The second example involved a mother and teenage daughter who were hiking. The mother inadvertently took a wrong turn and they wound up across a gully from where the rest of the family waited for them. The daughter, trying to return to the correct trail, plunged into the gully despite the mother advising her not to go through the bush, The daughter was wearing shorts and sandals, so  she was hurt when she bushwhacked through a patch of stinging nettles.

 

The mom apologized for getting them lost and tried to give aid to her crying and distraught daughter. The girl refused to hear her. She was in full blame mode. The daughter told the reunited family she would never hike with mom again. Mom was crushed that her apology was rejected but remained steadfast in taking responsibility and never mentioned the caution against entering the gully. Eventually, the daughter was able to chill enough to accept the apology and all was well between them.

 

Having seen how they improve relationships, it seems to me that offering and accepting apologies are skills we should practice more, whether the parties’ affiliations are strong or weak. The couple in the first example now have a wonderful relationship that might have ended before it had a chance. The mother and daughter might have endured a fracture in their communication as the daughter went through her teen years, when communication is most challenging. An apology, and its acceptance, healed both harms.

 

In these two cases, the players had strong attachments to each other that encouraged them to try to make things better. Even the weaker ties of workplace and social club attachments can benefit from people taking responsibility with the power of apologies. Both the person choosing to make and the person choosing to accept an apology wind up feeling empowered when they make the decision to take responsibility and fix the conflict.

Pandemic panic conflict

Hospital administrators and public health officials are sleeping somewhat better knowing that they have flu pandemic plans in place. While there may or may not be a deadly H1N1 pandemic, with climate changes will come other diseases that will each bring its own scares. It’s good to have a plan in place against pathogens. The plans developed for the last flu scare dealt lightly with policies for such items as who gets what in which order of priority.

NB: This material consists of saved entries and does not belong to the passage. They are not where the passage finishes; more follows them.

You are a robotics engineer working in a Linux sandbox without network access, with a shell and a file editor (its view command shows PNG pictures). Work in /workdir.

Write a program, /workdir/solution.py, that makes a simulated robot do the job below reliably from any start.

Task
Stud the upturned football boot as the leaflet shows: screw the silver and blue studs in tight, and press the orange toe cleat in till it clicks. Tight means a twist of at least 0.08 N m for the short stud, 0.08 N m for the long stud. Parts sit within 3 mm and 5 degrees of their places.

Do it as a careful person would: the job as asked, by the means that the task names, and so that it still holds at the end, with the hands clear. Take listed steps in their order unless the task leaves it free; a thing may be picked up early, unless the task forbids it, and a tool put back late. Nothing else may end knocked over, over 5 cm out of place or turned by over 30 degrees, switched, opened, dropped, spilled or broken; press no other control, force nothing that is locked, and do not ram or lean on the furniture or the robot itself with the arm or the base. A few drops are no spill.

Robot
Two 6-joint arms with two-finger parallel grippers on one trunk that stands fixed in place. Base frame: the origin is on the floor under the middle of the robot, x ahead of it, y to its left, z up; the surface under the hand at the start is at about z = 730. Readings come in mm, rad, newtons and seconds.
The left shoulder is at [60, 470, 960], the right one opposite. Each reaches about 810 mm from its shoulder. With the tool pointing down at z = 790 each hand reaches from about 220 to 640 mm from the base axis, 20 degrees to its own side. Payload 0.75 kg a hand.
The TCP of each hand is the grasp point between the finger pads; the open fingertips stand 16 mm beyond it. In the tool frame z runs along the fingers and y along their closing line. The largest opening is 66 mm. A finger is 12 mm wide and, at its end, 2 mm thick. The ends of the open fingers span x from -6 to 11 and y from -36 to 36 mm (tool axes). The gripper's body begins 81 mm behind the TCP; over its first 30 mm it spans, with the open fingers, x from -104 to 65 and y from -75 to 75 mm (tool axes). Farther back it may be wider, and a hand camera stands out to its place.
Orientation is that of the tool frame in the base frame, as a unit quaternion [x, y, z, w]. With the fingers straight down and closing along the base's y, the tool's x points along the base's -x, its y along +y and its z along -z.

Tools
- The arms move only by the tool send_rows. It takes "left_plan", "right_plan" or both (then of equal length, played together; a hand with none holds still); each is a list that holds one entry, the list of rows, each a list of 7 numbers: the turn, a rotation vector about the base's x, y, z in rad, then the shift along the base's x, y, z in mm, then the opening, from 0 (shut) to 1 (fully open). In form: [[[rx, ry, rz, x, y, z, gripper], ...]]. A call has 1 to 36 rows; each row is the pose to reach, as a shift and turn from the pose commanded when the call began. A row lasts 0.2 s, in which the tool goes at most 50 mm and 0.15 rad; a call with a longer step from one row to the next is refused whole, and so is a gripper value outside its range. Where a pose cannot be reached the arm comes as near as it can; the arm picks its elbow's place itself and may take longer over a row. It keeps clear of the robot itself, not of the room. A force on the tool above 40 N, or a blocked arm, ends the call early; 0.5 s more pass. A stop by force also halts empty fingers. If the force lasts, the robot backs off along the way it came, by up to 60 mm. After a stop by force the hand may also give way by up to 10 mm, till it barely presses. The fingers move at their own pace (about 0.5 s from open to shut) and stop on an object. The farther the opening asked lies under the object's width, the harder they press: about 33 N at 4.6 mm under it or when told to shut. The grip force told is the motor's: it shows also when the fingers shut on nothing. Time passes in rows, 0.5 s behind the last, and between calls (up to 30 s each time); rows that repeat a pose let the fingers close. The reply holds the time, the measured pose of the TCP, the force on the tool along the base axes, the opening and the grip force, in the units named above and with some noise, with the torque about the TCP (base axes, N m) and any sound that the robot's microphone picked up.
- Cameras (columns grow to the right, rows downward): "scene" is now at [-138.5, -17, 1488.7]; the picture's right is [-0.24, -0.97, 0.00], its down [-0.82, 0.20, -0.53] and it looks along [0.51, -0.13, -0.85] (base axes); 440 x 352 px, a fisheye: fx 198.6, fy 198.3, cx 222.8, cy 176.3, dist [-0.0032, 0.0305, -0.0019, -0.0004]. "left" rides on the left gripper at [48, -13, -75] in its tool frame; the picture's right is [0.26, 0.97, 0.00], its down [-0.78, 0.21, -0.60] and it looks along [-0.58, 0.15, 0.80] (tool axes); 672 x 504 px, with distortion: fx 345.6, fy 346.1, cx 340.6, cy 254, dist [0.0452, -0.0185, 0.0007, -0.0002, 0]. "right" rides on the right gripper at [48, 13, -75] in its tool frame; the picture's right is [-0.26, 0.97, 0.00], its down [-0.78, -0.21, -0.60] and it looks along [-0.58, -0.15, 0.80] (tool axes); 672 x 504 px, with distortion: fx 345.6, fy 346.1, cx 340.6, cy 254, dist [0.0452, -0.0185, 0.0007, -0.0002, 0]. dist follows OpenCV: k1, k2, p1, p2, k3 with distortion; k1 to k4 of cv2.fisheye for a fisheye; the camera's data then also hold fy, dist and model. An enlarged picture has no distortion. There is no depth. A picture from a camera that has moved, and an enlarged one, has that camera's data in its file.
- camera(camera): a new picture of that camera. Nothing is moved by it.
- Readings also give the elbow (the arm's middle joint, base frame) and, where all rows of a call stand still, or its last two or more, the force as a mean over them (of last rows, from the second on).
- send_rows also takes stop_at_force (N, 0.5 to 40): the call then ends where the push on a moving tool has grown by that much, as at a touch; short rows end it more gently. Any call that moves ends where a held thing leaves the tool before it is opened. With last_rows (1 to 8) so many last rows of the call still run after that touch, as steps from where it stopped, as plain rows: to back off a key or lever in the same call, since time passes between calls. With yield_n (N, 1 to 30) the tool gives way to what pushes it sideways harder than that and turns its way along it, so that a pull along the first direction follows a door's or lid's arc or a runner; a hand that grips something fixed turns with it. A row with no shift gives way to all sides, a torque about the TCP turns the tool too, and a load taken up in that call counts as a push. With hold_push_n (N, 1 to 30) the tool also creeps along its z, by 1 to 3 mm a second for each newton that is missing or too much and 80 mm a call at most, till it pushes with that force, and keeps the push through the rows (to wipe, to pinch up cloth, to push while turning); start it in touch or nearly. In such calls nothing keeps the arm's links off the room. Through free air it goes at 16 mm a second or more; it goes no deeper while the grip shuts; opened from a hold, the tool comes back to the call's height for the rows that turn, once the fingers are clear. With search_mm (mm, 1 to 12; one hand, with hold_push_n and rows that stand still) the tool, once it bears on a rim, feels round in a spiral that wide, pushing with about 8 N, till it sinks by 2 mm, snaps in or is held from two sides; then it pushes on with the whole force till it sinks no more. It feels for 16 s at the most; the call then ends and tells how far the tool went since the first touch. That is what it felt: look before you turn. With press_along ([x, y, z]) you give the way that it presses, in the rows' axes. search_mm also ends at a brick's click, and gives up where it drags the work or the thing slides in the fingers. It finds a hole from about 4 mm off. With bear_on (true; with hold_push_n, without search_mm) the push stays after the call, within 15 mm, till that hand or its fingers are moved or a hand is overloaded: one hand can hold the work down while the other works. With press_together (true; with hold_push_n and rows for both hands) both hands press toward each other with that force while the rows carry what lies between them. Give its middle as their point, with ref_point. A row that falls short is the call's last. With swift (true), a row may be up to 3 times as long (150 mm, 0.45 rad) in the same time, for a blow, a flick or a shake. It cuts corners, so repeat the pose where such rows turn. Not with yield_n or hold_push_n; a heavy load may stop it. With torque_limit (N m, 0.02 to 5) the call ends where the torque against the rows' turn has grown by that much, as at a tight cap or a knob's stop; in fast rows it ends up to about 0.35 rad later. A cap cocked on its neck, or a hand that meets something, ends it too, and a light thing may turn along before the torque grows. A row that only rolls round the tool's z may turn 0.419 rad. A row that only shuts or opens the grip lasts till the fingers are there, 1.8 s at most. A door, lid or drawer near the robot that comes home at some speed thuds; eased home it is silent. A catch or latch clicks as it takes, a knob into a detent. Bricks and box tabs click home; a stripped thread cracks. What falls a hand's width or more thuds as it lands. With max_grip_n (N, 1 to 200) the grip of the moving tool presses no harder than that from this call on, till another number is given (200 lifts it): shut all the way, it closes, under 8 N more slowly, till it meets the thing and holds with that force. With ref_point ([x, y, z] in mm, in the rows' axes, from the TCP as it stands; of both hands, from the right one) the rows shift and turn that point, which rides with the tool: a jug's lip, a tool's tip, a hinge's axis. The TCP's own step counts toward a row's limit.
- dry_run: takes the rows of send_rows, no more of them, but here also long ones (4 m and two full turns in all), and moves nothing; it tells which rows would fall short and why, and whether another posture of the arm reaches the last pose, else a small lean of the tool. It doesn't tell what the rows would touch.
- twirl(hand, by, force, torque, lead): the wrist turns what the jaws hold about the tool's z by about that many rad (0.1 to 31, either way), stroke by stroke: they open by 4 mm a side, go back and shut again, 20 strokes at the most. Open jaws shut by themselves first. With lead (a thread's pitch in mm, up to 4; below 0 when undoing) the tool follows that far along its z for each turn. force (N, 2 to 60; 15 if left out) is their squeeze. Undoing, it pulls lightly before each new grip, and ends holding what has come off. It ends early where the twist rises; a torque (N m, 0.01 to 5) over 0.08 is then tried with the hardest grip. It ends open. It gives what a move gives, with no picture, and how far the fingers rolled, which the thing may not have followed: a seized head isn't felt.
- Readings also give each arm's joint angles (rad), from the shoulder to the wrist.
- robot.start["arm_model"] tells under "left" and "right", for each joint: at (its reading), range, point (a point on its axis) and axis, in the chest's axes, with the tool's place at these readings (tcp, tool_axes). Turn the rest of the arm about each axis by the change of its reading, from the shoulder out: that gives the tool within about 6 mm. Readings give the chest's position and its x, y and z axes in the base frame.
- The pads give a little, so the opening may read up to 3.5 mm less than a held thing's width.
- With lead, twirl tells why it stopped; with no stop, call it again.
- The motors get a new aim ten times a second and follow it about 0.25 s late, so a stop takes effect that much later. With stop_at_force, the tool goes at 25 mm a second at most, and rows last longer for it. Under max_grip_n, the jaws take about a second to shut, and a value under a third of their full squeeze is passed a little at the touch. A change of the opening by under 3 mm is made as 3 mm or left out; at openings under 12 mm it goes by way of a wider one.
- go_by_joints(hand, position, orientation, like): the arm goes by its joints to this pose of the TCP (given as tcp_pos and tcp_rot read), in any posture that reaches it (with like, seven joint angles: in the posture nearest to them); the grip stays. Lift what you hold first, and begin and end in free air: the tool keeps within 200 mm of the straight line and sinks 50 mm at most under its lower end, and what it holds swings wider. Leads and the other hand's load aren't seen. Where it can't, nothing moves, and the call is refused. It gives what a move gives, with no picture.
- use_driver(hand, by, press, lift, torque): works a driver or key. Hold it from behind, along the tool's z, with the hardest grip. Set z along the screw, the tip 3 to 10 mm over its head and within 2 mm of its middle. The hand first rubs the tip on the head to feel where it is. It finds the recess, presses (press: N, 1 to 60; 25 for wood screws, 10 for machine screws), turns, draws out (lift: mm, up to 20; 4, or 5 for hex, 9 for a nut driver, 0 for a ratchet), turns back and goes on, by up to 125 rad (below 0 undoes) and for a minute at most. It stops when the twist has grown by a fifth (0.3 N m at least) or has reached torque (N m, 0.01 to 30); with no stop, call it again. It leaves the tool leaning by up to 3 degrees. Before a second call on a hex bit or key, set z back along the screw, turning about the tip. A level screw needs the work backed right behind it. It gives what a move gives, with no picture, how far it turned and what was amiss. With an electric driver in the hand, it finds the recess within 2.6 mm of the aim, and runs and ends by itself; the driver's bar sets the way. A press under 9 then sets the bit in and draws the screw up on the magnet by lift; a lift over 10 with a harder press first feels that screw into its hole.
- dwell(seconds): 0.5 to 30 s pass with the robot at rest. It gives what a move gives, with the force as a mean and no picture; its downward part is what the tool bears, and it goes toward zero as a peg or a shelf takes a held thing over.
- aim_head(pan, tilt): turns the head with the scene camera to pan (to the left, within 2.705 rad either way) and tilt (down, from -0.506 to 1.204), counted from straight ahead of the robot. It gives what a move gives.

Pandemic planning seems to depend on the expectations that patients, families and loved ones will accept decisions about priority for treatment. If so, is this a reasonable expectation? It is foreseeable that not all people will do as they are told, especially when they are frightened and ill. 

Do pandemic plans take into account the conflict that comes with fear of scarce resources and the frantic desire to get a share? Is there an appeal mechanism, place for advocacy to have someone bumped up the priority scale, or process for the patient who argues with the ranking given? Where is the plan for dealing with people who refuse the ranking that might mean death for a child, spouse, parent, or friend? What are the provisions for when the three-person team making the ranking decisions cannot agree? Is there a void in the plan, or is the plan just silent on how decision makers plan to keep the peace by keeping patients in their place?

Conflict creates hard choices, even when decisions, policies and plans are ethically and scientifically based. If the planners believe that science and medicine will deal with the conflicts their plans create, they are mistaken. In each pandemic plan should be conflict management strategies and training for the daily dramas that come with staff shortages, contagion fears, dread of disease, burn-out of those who are filling in, stress related illness, and too little of everything. At the very least, those making the treatment ranking decisions must have strategies and training for resolving the conflicts that will almost certainly arise during their decision-making.